It’s a thing and a dangerous thing at that. Of course, you don’t have to be a girl to have Girl Brain, so let me break it down further. Basically, when you first start seeing someone and you have the chemistry and everything feels exciting and then your brain starts freaking out, thinking things like, if he/she doesn’t like The Temptations how can we ever get married, because I will definitely have The Temptations on the playlist of my wedding—stuff like that. Crazy stuff. I’ve gone the whole gauntlet myself, once I caught myself thinking damn, if I accidentally get pregnant by this one, I'll have to keep the baby because it will possibly be TOO CUTE to abort! What in the hell? Like when my Girl Brain comes on full force, I can’t do normal things. I just sit around thinking, he/she won’t want to go out with me ever again because of the way I blew my nose at the table during dinner, or because I talked about wanting to be spanked or what have you. The thing about Girl Brain is: it comes on suddenly, it comes on strong, and it comes on early. So, you have to be wary about following any trains out of Girl Brain to action.

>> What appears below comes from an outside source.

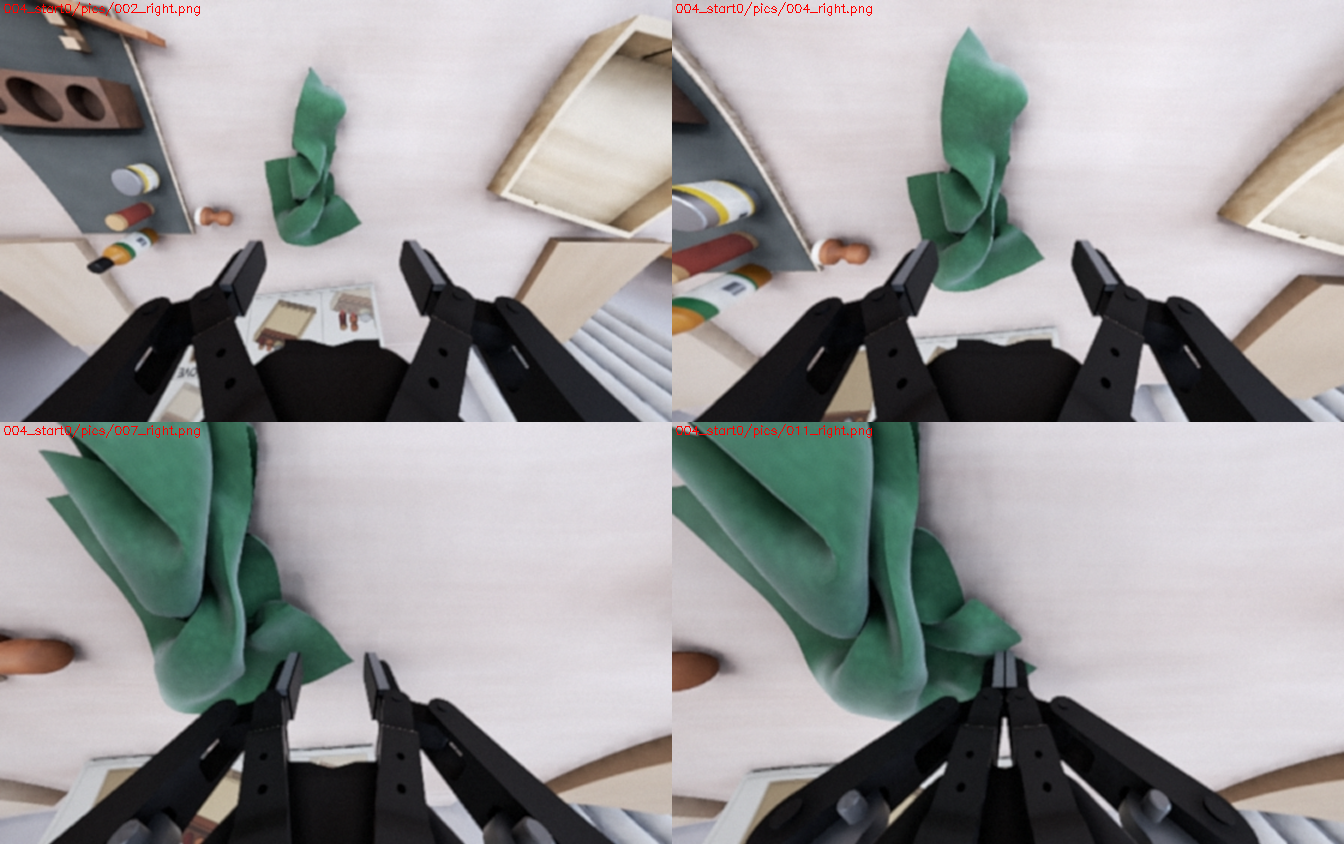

*a pic captured of me by a my good buddy, Thang at Hoca Studio. ie. Me having Girl Brain*
I am struggling at the Girl Brain station and on the one hand, I’m excited that I’m feeling excited but I’m also so super annoyed. Just when I start to get my life together, Girl Brain puts all her irons in the fire and confuses everything. While I am looking for a bit of advice here, I’m also going to take a brief moment to note the awesome epiphany I had this weekend about my career path. I’m right on schedule. Like I used to get pissed at myself constantly because I felt like I wasn’t at the level I “deserved” to be at. What a self-entitled thought. But seriously, I’ve taken a path. I went to college, I decided my passion early, I got into an MFA, I’ve been published, I’m in a band again, I’m working as writer, living in a place I like. But, what is it I think I deserve? And what does it mean to deserve? I’m not even sure what I want beyond recognition.
Let me shift this back to relationships now. I don’t even know what I want there beyond recognition/desire. Are those the same thing? I want the people I like to like me back but not just like me, crave me. And then, let me reject their bids for my time until I’m ready to hang. Or basically, let me hang all over them until I want to go home and never ever complain. That’s maniacal. I am a maniac. This I have known for a while but how to push it down or tame it or put a dress on it so it can leave the house and go to work? The above is also mania, the obsession with return on my educational and career investments. I’ve said this before and I’ll say it again, I’m like a fucking shark. If I stop moving, I’m pretty sure I’ll die. I’m trying to write about this tendency so I can work harder on forgiving myself when I want to slow down and do nothing. But, I suppose I should also forgive myself for Girl Brain every once in a while too, huh?